Sat, May 26 2012
One million euro will be sufficient to unearth, preserve and display a significant number of archaeological valuables dated from the second century BCE and still remaining underneath the Sveta Sofia basilica in the Bulgarian capital, zagrada.bg reported.
According to architect Lyubinka Stoilova from the municipal company Stara Sofia (Old Sofia), there were 95 unique tombs with wall paintings and floor mosaics that could be exposed to the public through separate halls and several footbridges.
At this point, the archaeological layer is accessible only by specialists.
Together with the remnants of four earlier churches, two of which have multi-coloured Roman mosaics, the tombs discovered in the basement are said to have been the east necropolis of Serdika, a name used by the Romans to identify an earlier Thracian settlement.
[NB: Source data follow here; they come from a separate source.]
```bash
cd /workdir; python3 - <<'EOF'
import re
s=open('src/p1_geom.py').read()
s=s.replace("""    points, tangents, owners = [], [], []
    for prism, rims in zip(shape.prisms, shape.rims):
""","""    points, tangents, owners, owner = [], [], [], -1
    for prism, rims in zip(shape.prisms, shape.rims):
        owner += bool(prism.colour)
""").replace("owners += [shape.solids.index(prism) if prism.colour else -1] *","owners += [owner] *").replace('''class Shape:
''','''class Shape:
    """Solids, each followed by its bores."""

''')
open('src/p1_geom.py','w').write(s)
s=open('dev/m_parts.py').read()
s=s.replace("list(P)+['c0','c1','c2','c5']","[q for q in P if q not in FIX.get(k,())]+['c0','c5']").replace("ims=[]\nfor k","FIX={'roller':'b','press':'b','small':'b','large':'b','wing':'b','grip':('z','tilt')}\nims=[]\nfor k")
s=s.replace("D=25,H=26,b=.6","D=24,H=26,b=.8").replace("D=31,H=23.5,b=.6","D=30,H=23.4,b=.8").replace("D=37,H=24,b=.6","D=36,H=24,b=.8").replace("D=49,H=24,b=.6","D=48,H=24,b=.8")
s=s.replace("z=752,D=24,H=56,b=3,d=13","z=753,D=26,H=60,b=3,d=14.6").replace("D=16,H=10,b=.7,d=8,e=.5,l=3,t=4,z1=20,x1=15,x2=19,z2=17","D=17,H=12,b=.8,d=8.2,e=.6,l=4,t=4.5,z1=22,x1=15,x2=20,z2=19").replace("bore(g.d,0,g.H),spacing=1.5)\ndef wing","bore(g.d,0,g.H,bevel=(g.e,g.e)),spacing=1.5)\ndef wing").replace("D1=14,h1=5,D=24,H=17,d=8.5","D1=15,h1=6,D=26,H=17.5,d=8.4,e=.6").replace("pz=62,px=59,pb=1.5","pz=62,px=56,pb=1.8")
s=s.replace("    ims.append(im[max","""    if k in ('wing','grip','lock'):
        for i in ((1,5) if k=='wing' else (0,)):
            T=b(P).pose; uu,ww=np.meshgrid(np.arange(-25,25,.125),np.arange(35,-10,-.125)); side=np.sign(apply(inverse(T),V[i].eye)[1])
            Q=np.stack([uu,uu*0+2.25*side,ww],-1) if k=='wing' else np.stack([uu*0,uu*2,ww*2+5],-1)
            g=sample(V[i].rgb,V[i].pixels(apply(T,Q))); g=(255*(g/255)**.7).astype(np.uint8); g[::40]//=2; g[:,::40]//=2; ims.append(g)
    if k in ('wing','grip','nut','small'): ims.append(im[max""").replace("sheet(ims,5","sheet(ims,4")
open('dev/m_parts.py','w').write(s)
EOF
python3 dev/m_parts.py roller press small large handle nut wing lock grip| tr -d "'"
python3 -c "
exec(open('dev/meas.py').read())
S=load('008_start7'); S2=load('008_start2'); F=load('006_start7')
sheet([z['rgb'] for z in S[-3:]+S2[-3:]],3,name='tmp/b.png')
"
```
The hunt for finances has taken the company more that two years, Stoilova has said, as quoted by zagrada.bg.
Stara Sofia has applied for financing from the Regional Programme for Cultural and Natural Heritage in South East Europe. Field specialists from the European Union have already visited the site, and the municipal company is preparing a grant proposal, hoping to soon start the preservation and exhibition of the artefacts.
Archaeological research in the Sveta Sofia basilica began in 1893, and in 1927 the building was declared a historical monument. In 1955, the church was given the statute of an architectural and archaeological monument of culture with national significance.